Some of it we’ve seen in science fiction movies; some of it we’ve heard about in the real world, and we’re all trying to make sense of it and trying to figure out what’s hype, what are we missing, um, what of the applications that we think are science fiction are actually real, and where is it the other way around? So we are very lucky to have with us today one of the world’s leading experts on this issue – and I should also say that unfortunately Professor Noll had to cancel his participation this morning due to unforeseen and unforeseeable circumstances.
But we have with us Professor Giordano, who could actually fill all day and actually all week I believe on this topic, so there’ll be plenty to dicuss.
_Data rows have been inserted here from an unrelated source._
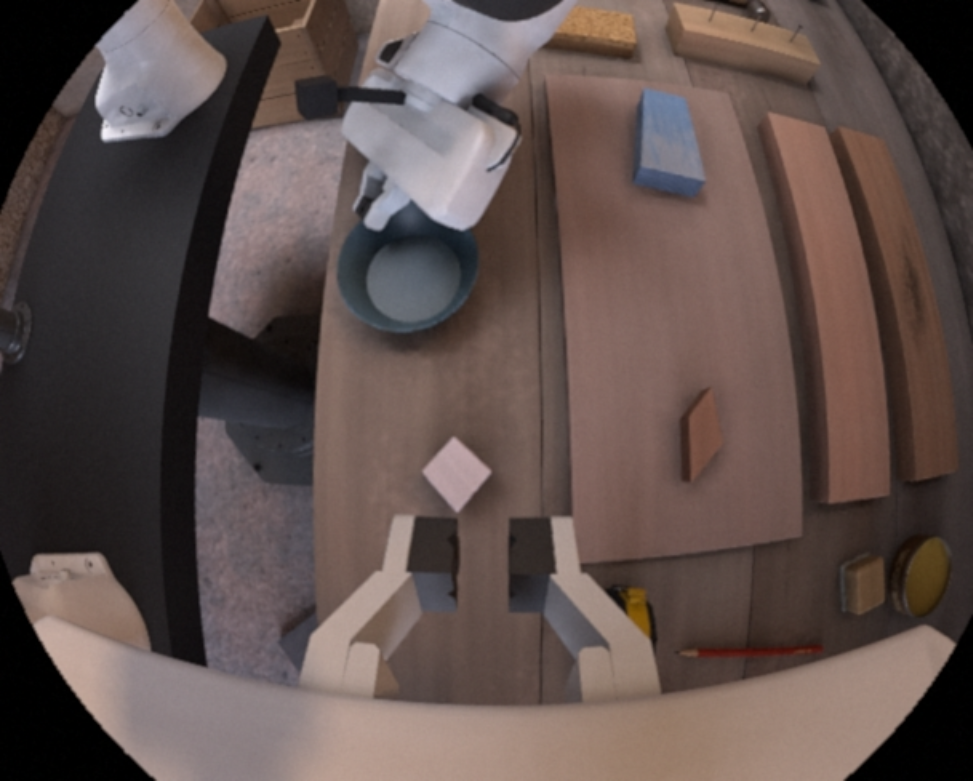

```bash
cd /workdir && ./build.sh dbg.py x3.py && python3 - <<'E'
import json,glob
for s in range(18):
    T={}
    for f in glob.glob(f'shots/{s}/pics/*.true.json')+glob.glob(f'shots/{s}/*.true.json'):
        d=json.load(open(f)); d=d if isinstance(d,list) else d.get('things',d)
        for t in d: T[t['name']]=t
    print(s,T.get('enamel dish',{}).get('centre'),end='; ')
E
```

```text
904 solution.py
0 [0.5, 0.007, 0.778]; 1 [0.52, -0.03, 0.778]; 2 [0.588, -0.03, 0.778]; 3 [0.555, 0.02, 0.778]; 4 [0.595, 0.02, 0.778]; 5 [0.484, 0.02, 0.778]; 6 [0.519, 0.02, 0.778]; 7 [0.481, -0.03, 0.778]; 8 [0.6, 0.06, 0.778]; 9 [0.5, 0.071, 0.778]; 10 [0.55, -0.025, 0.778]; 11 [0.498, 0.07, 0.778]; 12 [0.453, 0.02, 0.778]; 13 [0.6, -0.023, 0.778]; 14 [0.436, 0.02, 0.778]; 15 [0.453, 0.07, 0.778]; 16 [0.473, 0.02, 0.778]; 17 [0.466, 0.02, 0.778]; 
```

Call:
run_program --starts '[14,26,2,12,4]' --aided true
So, he is professor of neurology, biochemistry and ethics at Georgetown University and also a bioethicist of the Defense Medical Ethics Center, he’s a fellow both at the U.S. Naval Academy at the Naval War College, and science advisory fellow of the joint staff at the Pentagon and director of the Institute for Biodefense Research and has written many books and articles on this subject.
So, I’m sure you’ll agree with me that we are very lucky to have him with us at this session. So Dr. Professor Giordano will first give an introductory presentation about the state of play, current potential future military applications, and then there will be a chance for you to ask questions. I would ask you for… that you use the Q+A function and not to use it for statements please. Only put in questions and I will then draw on that pool of questions and put them to Jim for the Q+A section. But with that, now over to you Jim.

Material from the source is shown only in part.